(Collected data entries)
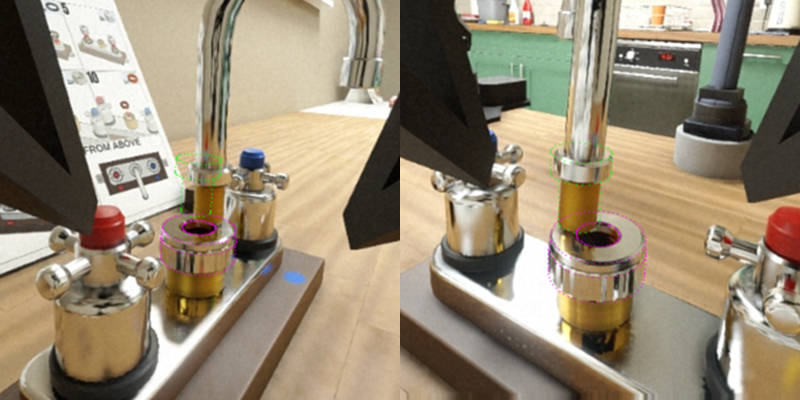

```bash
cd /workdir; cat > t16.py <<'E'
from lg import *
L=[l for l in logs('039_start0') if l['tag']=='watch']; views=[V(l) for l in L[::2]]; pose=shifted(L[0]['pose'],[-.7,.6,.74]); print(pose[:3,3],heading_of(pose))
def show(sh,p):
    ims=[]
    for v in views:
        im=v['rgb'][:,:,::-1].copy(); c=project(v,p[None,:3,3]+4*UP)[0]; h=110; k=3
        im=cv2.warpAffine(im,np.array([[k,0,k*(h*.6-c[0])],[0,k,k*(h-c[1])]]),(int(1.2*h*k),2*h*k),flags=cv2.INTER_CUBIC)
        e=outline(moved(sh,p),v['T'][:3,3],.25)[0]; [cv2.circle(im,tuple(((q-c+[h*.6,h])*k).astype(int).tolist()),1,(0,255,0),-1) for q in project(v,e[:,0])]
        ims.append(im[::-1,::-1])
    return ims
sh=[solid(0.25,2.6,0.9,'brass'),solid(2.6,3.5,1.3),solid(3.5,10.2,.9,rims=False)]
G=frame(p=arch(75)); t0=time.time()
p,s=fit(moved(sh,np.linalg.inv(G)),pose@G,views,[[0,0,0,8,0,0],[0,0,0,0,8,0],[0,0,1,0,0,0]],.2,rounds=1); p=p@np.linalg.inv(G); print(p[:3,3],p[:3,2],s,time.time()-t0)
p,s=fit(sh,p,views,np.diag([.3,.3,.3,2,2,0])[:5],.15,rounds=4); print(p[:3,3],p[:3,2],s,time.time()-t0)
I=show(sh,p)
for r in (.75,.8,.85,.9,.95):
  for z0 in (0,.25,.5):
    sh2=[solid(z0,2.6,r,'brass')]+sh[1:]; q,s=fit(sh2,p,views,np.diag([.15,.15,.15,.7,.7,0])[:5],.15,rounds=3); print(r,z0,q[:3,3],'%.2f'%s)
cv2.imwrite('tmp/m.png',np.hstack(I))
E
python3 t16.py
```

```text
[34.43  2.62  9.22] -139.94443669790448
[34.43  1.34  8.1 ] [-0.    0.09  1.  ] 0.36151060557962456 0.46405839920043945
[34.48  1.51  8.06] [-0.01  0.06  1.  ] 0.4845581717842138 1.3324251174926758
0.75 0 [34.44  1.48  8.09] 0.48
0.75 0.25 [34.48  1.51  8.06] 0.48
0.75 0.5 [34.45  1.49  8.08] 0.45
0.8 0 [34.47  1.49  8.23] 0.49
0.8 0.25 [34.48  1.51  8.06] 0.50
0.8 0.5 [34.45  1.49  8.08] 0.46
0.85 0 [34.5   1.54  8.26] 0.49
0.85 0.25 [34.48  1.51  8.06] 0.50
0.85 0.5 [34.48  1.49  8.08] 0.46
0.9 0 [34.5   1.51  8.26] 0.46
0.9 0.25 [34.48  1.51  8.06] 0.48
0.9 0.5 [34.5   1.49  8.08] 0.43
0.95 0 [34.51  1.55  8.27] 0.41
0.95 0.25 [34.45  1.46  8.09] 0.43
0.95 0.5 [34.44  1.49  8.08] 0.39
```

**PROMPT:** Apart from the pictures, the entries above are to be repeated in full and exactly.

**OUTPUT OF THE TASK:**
```bash
cd /workdir; cat > t16.py <<'E'
from lg import *
L=[l for l in logs('039_start0') if l['tag']=='watch']; views=[V(l) for l in L[::2]]; pose=shifted(L[0]['pose'],[-.7,.6,.74]); print(pose[:3,3],heading_of(pose))
def show(sh,p):
    ims=[]
    for v in views:
        im=v['rgb'][:,:,::-1].copy(); c=project(v,p[None,:3,3]+4*UP)[0]; h=110; k=3
        im=cv2.warpAffine(im,np.array([[k,0,k*(h*.6-c[0])],[0,k,k*(h-c[1])]]),(int(1.2*h*k),2*h*k),flags=cv2.INTER_CUBIC)
        e=outline(moved(sh,p),v['T'][:3,3],.25)[0]; [cv2.circle(im,tuple(((q-c+[h*.6,h])*k).astype(int).tolist()),1,(0,255,0),-1) for q in project(v,e[:,0])]
        ims.append(im[::-1,::-1])
    return ims
sh=[solid(0.25,2.6,0.9,'brass'),solid(2.6,3.5,1.3),solid(3.5,10.2,.9,rims=False)]
G=frame(p=arch(75)); t0=time.time()
p,s=fit(moved(sh,np.linalg.inv(G)),pose@G,views,[[0,0,0,8,0,0],[0,0,0,0,8,0],[0,0,1,0,0,0]],.2,rounds=1); p=p@np.linalg.inv(G); print(p[:3,3],p[:3,2],s,time.time()-t0)
p,s=fit(sh,p,views,np.diag([.3,.3,.3,2,2,0])[:5],.15,rounds=4); print(p[:3,3],p[:3,2],s,time.time()-t0)
I=show(sh,p)
for r in (.75,.8,.85,.9,.95):
  for z0 in (0,.25,.5):
    sh2=[solid(z0,2.6,r,'brass')]+sh[1:]; q,s=fit(sh2,p,views,np.diag([.15,.15,.15,.7,.7,0])[:5],.15,rounds=3); print(r,z0,q[:3,3],'%.2f'%s)
cv2.imwrite('tmp/m.png',np.hstack(I))
E
python3 t16.py
```

```text
[34.43  2.62  9.22] -139.94443669790448
[34.43  1.34  8.1 ] [-0.    0.09  1.  ] 0.36151060557962456 0.46405839920043945
[34.48  1.51  8.06] [-0.01  0.06  1.  ] 0.4845581717842138 1.3324251174926758
0.75 0 [34.44  1.48  8.09] 0.48
0.75 0.25 [34.48  1.51  8.06] 0.48
0.75 0.5 [34.45  1.49  8.08] 0.45
0.8 0 [34.47  1.49  8.23] 0.49
0.8 0.25 [34.48  1.51  8.06] 0.50
0.8 0.5 [34.45  1.49  8.08] 0.46
0.85 0 [34.5   1.54  8.26] 0.49
0.85 0.25 [34.48  1.51  8.06] 0.50
0.85 0.5 [34.48  1.49  8.08] 0.46
0.9 0 [34.5   1.51  8.26] 0.46
0.9 0.25 [34.48  1.51  8.06] 0.48
0.9 0.5 [34.5   1.49  8.08] 0.43
0.95 0 [34.51  1.55  8.27] 0.41
0.95 0.25 [34.45  1.46  8.09] 0.43
0.95 0.5 [34.44  1.49  8.08] 0.39
```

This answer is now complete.